Sesin kime ait olduğunu sonunda anlamıştım. Murat ve Havsa'nın konuşmasını bölerek onların olduğu odaya girdim. Havsa beni görünce ayağı kalkıp koşarak yanıma geldi. Küçücük elleriyle saçlarımı geriye doğru tarayıp yüzümü elleri arasına aldı.

"İyi misin birtanem?" Kafamla onu onaylayıp Havsa'nın arkasında ayakta duran Murat'a baktım.
"Yeni geldim, gerçekten." Yumuşak ses tonu içimi kıpırdatmıştı. Gözlerimi ondan çekmeden Havsa'nın ellerini yüzümden indirdim. "Duş alıp gelicem. Çok geç kaldık." Tam arkamı dönüp gidecekken başım döndü ve biraz sarsıldım. Arkamdan beni tutan Havsa ve Murat ile kendimi biraz daha kötü hissettim.

Peki ben şimdi hangi tarafa dönecektim. Sevdiğim adama mı? Yoksa en yakın arkadaşıma mı?

Arkamı dönmeden kısık sesle konuştum.
"Havsa bana yardım eder misin?" Murat elini belimden çekip geriye doğru bir kaç adım attı. Havsa'nın kolumda ki elini tutup odama doğru yürüdüm.

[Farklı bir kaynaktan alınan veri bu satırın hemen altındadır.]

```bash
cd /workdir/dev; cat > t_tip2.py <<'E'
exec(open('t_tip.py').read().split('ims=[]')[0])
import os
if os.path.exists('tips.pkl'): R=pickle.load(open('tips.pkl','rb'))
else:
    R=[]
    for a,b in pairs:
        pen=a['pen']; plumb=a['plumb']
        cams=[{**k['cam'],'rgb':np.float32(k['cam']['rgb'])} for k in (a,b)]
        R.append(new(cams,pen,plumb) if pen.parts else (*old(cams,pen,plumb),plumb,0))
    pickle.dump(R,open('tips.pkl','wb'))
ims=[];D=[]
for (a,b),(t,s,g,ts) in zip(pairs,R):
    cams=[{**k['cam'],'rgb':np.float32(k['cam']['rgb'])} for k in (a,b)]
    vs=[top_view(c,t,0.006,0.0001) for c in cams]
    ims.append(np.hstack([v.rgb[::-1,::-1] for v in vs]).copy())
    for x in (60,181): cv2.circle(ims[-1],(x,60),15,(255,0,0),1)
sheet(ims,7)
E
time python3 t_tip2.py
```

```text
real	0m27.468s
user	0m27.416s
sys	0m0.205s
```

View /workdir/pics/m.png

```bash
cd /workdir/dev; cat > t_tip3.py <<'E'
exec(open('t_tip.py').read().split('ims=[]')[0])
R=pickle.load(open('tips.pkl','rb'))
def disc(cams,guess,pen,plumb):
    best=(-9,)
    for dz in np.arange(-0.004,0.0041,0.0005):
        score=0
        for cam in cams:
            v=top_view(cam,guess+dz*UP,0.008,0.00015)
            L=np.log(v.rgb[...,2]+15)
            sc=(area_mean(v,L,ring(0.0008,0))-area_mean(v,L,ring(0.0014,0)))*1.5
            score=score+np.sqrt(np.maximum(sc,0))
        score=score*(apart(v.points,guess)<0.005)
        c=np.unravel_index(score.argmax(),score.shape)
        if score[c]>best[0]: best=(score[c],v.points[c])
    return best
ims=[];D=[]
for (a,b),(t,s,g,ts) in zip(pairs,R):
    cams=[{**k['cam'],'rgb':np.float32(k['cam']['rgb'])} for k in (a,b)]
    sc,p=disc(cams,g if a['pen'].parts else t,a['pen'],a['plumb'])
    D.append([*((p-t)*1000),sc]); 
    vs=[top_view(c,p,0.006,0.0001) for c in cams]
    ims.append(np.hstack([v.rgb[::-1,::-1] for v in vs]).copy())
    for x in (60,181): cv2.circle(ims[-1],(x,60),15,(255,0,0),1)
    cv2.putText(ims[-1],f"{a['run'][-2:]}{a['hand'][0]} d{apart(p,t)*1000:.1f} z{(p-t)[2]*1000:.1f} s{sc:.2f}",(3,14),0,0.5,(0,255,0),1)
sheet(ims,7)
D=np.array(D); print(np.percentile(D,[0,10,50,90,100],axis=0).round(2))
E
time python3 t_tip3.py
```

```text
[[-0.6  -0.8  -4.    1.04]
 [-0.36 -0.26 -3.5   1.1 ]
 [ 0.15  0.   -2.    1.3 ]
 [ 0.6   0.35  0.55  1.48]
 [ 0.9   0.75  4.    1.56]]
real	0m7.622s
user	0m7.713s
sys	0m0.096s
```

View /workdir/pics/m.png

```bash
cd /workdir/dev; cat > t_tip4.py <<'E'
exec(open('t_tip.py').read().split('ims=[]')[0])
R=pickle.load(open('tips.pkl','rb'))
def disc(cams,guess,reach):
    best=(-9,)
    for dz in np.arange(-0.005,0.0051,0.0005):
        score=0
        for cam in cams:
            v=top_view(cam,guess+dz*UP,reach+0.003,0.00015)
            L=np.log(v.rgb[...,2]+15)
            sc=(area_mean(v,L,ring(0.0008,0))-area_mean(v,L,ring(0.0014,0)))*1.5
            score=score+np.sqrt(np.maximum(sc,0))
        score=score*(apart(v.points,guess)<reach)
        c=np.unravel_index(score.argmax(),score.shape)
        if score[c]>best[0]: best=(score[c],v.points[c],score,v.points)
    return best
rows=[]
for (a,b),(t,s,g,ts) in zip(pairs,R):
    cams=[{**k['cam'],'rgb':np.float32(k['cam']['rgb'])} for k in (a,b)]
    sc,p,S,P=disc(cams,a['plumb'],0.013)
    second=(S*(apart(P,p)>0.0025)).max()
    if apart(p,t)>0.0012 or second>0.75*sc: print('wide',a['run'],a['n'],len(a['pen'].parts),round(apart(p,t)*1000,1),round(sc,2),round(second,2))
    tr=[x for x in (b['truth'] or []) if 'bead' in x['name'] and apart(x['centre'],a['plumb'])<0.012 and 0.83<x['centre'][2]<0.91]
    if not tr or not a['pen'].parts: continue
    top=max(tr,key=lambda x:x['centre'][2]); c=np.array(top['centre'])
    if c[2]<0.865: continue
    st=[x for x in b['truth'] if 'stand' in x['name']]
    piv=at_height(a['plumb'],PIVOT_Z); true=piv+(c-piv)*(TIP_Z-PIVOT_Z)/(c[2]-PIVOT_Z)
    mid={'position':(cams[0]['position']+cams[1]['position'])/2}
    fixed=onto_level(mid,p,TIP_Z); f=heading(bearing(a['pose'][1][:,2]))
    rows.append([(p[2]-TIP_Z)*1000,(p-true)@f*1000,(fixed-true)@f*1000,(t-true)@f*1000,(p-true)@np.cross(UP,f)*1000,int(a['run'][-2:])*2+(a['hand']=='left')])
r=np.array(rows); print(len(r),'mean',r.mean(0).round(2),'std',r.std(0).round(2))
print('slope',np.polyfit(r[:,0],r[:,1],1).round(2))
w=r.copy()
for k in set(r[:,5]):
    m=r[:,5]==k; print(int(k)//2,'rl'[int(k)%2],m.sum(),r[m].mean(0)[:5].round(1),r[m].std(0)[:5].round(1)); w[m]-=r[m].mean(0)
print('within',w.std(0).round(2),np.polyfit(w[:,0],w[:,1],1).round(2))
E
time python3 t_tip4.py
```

Havsa beni ikiletmeden arkamdan gelip odanın kapısını kapattı. Banyonun kapısını açıp içeriye girdim hemen arkamdan gelip oranın da kapısını kapattı. Tişörtümü alt taraftan tutup yukarıya doğru kaldırıp çıkarttı. O kadar terlemiştim ki sırtımı sırılsıklamdı. Tişörtümü yere atıp küvetin suyunu açtı.

Altımda ki şortu çıkarıp kollarımı göğsümde birleştirerek bekledim. Havsa kafasını kaldırıp bana baktı. "Özür dilerim." Bakışlarımı ondan ayırmadan sadece dinledim. Halsiz ve yorgun hissediyordum. Ağzımı açacak halim yoktu, gözlerim bile yorgundu.